Menurut pernyataan bersama yang dikeluarkan oleh pemerintah Israel, Lebanon, dan AS, perjanjian gencatan senjata yang dimediasi AS mengharuskan Hizbullah untuk sepenuhnya menghentikan serangan dan penembakan terhadap Israel serta menarik diri dari wilayah luas di Lebanon selatan. Berdasarkan perjanjian ini, Israel tidak akan terlibat langsung dalam konflik dengan angkatan bersenjata Lebanon.

Kedua pihak juga sepakat untuk membentuk "zona percontohan," di mana tentara Lebanon akan mengendalikan wilayah tersebut untuk menghilangkan keberadaan pasukan bersenjata non-negara.

Hezbollah, yang didukung oleh Iran, memiliki pengaruh yang cukup besar di Lebanon, khususnya di kalangan komunitas Syiah. Pemerintah Lebanon telah lama berjuang untuk mengendalikan kelompok bersenjata ini, yang terdaftar sebagai organisasi teroris oleh Amerika Serikat.

Israel và Lebanon nhất trí thực thi lệnh ngừng bắn - Ảnh 1.

Tentara Israel berkumpul di perbatasan dengan Lebanon di Israel utara, 2 Juni 2026 (Foto AP)

Gencatan senjata pada 3 Juni tercapai setelah dua hari negosiasi antara pejabat Israel dan Lebanon di Washington. Pernyataan bersama mengatakan Israel dan Lebanon telah sepakat untuk mengadakan putaran pembicaraan selanjutnya dalam waktu sekitar tiga minggu, dengan tujuan mencapai kesepakatan komprehensif.

Mungkin Anda juga suka
Sedikitnya 22 orang tewas dalam serangan Israel di Lebanon.
Sedikitnya 22 orang tewas dalam serangan Israel di Lebanon.VTV.vn - Sedikitnya 22 orang tewas dalam serangan Israel di Lebanon selama 24 jam terakhir, meskipun gencatan senjata telah diperpanjang selama 45 hari.

"Semua negara menegaskan kembali bahwa masa depan hubungan antara Israel dan Lebanon harus diputuskan oleh kedua pemerintah yang berdaulat ," bunyi pernyataan itu. "Mereka menolak setiap upaya oleh negara atau organisasi non-negara mana pun untuk memberikan tekanan pada masa depan Lebanon."

Israel dan Hizbullah telah bertempur selama berbulan-bulan, dengan Hizbullah meluncurkan roket ke Israel utara, sementara pasukan Israel menguasai sebagian besar Lebanon selatan.

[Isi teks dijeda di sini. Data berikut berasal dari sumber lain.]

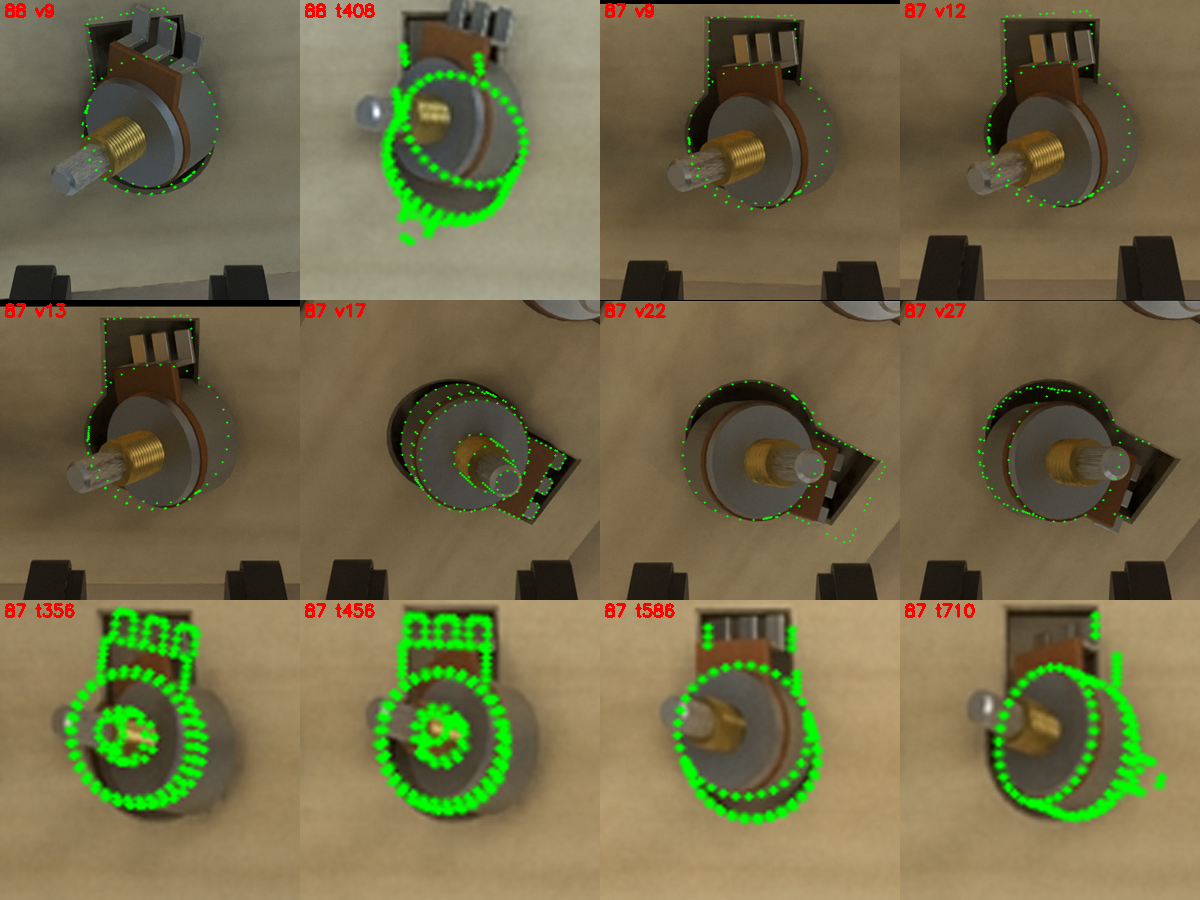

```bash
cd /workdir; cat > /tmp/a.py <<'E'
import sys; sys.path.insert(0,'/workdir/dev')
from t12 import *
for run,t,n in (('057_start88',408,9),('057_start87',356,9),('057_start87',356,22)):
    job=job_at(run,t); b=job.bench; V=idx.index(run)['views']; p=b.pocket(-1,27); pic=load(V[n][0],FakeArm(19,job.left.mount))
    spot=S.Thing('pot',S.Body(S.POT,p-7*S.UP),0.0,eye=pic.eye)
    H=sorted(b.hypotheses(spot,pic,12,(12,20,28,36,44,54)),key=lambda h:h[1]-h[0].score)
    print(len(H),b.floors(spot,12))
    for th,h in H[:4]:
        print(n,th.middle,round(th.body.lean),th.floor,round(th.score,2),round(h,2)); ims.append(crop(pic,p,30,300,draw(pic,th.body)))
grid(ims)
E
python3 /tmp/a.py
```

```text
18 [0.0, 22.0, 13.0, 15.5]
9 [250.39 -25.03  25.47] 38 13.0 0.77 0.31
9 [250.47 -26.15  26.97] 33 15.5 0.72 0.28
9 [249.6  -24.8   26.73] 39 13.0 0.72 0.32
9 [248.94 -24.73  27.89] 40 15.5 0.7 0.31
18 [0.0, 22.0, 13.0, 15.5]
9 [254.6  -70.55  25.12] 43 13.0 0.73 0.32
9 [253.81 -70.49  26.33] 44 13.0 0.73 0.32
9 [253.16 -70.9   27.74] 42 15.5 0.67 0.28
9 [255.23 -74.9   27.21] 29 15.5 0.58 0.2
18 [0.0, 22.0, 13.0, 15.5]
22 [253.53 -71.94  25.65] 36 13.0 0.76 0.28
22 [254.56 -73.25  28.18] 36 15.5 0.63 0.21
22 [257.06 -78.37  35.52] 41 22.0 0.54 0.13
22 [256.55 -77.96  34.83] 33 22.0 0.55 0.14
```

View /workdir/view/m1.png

Sebelumnya, Israel dan Lebanon telah menyepakati gencatan senjata pada bulan April, dan kesepakatan ini diperpanjang pada bulan Mei, tetapi kekerasan terus berlanjut. Presiden AS Donald Trump mengatakan Israel dan Hizbullah telah sepakat untuk mengurangi pertempuran pada 1 Juni, tetapi bentrokan kembali terjadi pada hari berikutnya.

Lebih dari 3.000 orang tewas di Lebanon sejak pertempuran dimulai pada awal Maret, dan puluhan warga Israel juga meninggal. Lebih dari 1 juta orang di Lebanon – sebuah negara dengan perkiraan populasi hampir 6 juta jiwa – telah mengungsi.

Konflik ini telah membayangi upaya diplomatik yang lebih luas untuk mengakhiri perang yang telah berlangsung berbulan-bulan antara AS, Israel, dan Iran. Pemerintah Iran bersikeras bahwa setiap kesepakatan untuk mengakhiri perang AS-Israel dengan Iran harus mencakup penghentian pertempuran di Lebanon.

Para pengamat regional percaya bahwa setiap kesepakatan antara Lebanon dan Israel harus mempertimbangkan masalah Hizbullah, karena kelompok bersenjata ini bukan hanya kekuatan militer tetapi juga entitas sosial-politik yang memiliki pengaruh besar terhadap kehidupan di Lebanon.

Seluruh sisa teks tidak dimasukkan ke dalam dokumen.